Pre-candidacy represents the first stage of a graduate students’ career.

All of your activities should be planned with the advice of the Head Graduate Advisor or academic advisors assigned on admission to the program.

1. Take Care of the Basics

  • Fulfill residency requirements
  • Fulfill any departmental course requirements
  • Satisfy any foreign language requirement
  • Take and pass preliminary exams if required
  • PhD students: identify Qualifying Exam committee members
  • PhD students: complete any preliminaries required before the Qualifying Exam
  • Complete CITI modules if working with human subjects or animals

2. Teach

The GSI Teaching and Resource Center provides support for your development of teaching skills, offering workshops every semester. Your department is required to offer a course on pedagogy that all first time GSIs must take either before, or at the time of, the first GSI appointment (often numbered 375). Also required of first time GSIs are attendance at the annual Teaching Conference for First-Time GSIs organized by the GSI Center, and completion of the Online Course in Professional Ethics and Standards for GSIs.

3. Consider Interdisciplinarity

Now is the time to decide if you want to formally engage in interdisciplinary study. Doctoral students can add a second degree goal, with the approval of relevant faculty.

Designated Emphasis (DE) programs formalize interdisciplinary concentrations for doctoral students. You need to follow guidelines to apply for the specific DE, and include a faculty member from the DE as a member of the Qualifying Examination committee. If after at least a year of doctoral study in an established program you think your project will require engaging across disciplinary lines and cannot be accomplished within an existing doctoral program, you can propose an Interdisciplinary Doctoral degree.

4. Pursue Fellowship and Research Grant Funding

Fellowships for continuing students offered by the Graduate Division require nomination by the individual program, usually based on an internal application initiated by the student. Many outside fellowships are available for continuing students, with deadlines and links provided by the Fellowships Office.

The Graduate Division offers workshops on applying for some major fellowships (the NSF Graduate Research Fellowship, the Fulbright Fellowship).

Small research grants are available internally from many of the Organized Research Units and Area Studies Centers on campus, as well as the Bancroft Library.

5. Share Your Research

Graduate students already engaged in preliminary research may want to present their results at conferences.

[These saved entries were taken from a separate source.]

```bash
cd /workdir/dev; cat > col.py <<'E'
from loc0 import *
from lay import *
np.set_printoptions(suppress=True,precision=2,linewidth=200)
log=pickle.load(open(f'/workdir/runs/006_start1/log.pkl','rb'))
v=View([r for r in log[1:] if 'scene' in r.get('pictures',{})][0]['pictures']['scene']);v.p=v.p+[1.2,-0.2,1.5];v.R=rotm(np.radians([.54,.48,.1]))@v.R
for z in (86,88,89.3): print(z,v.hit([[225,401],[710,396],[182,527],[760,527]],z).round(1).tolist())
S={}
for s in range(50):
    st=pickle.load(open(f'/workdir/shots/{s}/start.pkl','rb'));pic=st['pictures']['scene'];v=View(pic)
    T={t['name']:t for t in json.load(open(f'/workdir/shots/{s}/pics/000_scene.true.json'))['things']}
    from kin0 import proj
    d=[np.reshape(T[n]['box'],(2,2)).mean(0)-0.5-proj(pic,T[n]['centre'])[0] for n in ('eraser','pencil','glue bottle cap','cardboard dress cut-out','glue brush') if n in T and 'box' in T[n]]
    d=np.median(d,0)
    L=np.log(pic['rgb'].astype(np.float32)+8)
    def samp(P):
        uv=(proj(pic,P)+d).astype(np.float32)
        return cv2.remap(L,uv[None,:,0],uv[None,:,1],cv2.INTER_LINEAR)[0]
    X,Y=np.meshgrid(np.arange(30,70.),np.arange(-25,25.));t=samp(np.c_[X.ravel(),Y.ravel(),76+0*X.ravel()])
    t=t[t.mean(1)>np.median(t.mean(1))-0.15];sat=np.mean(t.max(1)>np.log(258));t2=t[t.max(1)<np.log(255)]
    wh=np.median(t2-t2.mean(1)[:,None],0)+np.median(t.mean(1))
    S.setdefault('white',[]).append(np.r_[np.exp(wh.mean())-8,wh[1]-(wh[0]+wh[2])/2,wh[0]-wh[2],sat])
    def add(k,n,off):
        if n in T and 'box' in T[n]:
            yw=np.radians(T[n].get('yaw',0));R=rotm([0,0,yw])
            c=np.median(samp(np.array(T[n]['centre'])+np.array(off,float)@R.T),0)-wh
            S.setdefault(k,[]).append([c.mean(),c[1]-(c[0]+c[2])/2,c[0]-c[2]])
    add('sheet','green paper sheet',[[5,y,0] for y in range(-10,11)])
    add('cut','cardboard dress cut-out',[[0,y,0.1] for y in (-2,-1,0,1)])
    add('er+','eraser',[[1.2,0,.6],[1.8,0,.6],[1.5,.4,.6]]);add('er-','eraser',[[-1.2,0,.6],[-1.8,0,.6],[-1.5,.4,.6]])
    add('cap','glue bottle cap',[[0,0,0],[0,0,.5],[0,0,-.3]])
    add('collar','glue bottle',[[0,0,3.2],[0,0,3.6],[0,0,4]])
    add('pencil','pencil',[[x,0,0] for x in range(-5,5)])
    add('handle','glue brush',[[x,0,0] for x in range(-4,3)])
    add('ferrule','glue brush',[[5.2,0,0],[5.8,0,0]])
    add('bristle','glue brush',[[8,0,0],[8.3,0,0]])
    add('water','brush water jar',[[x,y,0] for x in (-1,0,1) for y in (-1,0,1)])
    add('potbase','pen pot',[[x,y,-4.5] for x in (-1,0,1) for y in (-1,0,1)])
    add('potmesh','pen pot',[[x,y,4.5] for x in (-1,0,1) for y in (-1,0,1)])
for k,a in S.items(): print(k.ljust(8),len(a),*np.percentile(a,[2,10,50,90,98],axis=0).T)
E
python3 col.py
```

The Graduate Division provides Conference Travel Grants for academic Masters and doctoral students. In some disciplines, students at this stage may publish in conference proceedings, student journals, or peer-reviewed journals. Consider registering with ORCID so that your published work is uniquely identified from your earliest days in graduate school throughout your career.

Your discipline may encourage you to be involved in outreach or community engaged scholarship. You may want to participate in a formal research mentoring program like the SMART program offered by the Graduate Division, or other mentoring opportunities you might have through your research sponsor, program, or college. There are many ways to share your research, and you should explore them now.